第63話

 アイゼンベルク鉱山の入り口は、大きく開いた洞窟のようだった。入り口は周囲の地盤よりも大きく掘り込まれ、陥没した穴の中に設けられている。すぐ傍には鉱夫たちが休むための小屋がいくつか並び、入り口に向かっては鉱石を運ぶためのトロッコのレールが敷設されている。
 主に腕白な子どもたちへの対策のためだろう。場所によっては崖のように切り立っている陥没地の周囲には、容易には乗り越えることの出来ない柵が設置されている。唯一の入り口は鉄製の扉だが、こちらにも頑丈な錠があって簡単には入り込めそうになかった。
 しかし今、鉄製の扉は大きく開かれ、そこを多くの村人たちが出入りしている。皆慌しい様子で、何ごとか大声で言葉を交し合う。
「落盤があったのは坑道の最深部だ。なんだが、どうもよくわからねえ。俺たちの知らねえ坑道が、いつの間にか出来てたとしか思えねえんだ」
 駆けつけたサリナたちにそう説明したのはマルコムだった。彼は陽光を見事に照り返す坊主頭を撫で、理解出来ないことを強調した。
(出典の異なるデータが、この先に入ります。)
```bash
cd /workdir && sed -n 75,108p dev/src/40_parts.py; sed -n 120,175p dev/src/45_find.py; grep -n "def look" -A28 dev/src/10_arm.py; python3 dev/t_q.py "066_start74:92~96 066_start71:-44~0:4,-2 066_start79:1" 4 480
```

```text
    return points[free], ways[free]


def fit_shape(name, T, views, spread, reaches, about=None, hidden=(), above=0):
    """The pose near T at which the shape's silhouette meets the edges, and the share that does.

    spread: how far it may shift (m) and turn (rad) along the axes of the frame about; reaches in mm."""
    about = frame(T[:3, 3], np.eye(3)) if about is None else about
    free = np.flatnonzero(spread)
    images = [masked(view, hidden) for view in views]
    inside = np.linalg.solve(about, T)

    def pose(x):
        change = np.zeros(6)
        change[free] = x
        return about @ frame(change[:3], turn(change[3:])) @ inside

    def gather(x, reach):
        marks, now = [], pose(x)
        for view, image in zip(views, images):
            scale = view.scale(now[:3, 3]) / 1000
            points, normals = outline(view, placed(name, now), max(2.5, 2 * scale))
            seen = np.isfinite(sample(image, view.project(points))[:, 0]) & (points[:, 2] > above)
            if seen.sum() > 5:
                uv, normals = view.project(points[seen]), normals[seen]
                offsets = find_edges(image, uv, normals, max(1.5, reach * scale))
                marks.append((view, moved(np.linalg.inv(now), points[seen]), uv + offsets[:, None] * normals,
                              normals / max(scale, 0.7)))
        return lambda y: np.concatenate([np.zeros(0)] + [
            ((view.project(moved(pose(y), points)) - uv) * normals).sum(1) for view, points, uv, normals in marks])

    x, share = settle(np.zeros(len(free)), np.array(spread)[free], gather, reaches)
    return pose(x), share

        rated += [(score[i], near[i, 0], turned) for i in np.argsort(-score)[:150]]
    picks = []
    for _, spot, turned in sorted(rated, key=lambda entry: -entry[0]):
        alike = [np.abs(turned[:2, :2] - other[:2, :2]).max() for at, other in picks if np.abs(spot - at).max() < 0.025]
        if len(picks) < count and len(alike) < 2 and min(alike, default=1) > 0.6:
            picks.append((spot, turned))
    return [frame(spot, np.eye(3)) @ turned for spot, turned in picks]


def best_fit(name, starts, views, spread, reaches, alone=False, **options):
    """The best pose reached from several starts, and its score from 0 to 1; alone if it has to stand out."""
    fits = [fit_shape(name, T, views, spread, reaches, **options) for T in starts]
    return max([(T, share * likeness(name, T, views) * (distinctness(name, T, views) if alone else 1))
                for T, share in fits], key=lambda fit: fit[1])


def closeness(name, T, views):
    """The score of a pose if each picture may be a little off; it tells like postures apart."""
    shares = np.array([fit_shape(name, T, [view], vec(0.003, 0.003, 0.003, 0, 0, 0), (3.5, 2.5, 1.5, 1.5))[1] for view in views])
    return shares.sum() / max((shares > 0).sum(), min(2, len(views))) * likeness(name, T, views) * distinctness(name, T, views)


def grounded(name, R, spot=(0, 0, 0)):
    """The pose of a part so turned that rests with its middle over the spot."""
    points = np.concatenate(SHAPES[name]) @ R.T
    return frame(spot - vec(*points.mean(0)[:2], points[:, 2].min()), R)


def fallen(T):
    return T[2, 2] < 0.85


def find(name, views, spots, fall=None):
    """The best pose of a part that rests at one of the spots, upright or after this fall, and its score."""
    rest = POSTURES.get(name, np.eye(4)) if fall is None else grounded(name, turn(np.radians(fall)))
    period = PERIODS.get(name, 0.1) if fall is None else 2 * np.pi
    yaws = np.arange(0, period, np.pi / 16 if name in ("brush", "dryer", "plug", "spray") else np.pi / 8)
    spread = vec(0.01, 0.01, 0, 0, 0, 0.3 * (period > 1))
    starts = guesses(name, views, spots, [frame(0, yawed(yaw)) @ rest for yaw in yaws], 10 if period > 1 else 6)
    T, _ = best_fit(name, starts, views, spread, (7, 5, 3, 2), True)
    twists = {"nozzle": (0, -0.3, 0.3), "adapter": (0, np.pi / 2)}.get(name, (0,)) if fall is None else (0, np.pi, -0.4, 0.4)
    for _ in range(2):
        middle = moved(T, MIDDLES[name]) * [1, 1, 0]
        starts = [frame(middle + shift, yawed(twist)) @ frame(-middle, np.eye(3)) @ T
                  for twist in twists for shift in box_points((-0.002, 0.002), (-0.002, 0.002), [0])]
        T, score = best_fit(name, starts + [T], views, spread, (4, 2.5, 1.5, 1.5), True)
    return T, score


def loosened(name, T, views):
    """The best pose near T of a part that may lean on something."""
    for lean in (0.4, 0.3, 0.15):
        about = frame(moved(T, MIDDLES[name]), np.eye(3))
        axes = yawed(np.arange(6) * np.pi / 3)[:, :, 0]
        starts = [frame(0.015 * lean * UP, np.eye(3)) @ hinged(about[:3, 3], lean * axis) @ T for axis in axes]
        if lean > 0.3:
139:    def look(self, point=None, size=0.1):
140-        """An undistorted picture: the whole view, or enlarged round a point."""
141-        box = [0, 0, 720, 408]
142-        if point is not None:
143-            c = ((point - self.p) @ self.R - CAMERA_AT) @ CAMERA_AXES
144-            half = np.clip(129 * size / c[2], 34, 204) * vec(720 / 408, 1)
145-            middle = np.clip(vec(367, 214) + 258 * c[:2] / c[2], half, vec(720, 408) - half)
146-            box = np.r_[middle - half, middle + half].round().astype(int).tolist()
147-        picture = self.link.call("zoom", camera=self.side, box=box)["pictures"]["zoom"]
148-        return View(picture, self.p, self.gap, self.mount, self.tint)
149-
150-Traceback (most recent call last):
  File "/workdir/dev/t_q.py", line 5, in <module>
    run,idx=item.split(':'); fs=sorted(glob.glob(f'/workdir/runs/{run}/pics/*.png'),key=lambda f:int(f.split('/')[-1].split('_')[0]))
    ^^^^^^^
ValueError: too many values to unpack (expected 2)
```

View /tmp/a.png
「坑道が勝手に掘られてたのか? なんも無いのにひとりでにできやしねえだろ」
 カインが腕組みをしてマルコムと話す。だがマルコムは首を横に振るだけだった。
「正直言って何がなんだかさっぱりだ。落盤に気づいたのはそこの小屋で休んでた連中なんだけどよ、そいつらも入ってみて初めて、新しい道ができてるのに気づいたんだよ。当然俺を含めて他の鉱夫たちもそうだ。ジェフも驚いてたよ」
 マルコムは小屋から持ち出したつるはしや梃子などの道具を担いで、坑道へ向かった。鉱夫ではない村の男たちも、それぞれに道具を持って坑道へ入っていく。落盤事故は村の主産業の行く末を左右する一大事だ。クライヴが巻き込まれたという情報が広がったこともあって、男たちは皆、深刻な表情で腕まくりをする。
「兄さん、行こう」
「……ああ」
 スピンフォワード兄弟は切迫した表情で言葉を交わした。昨日は対立していたが、やはり幼いころから同じ村で育った従兄弟同士、クライヴのことが心配なのだろう。
「君たちは坑道に入ったことはあるんですか?」
 入り口へ向かって大きな段差を下りながら、セリオルがスピンフォワード兄弟に尋ねた。ふたりは振り返りはせず、前を向いたままで答える。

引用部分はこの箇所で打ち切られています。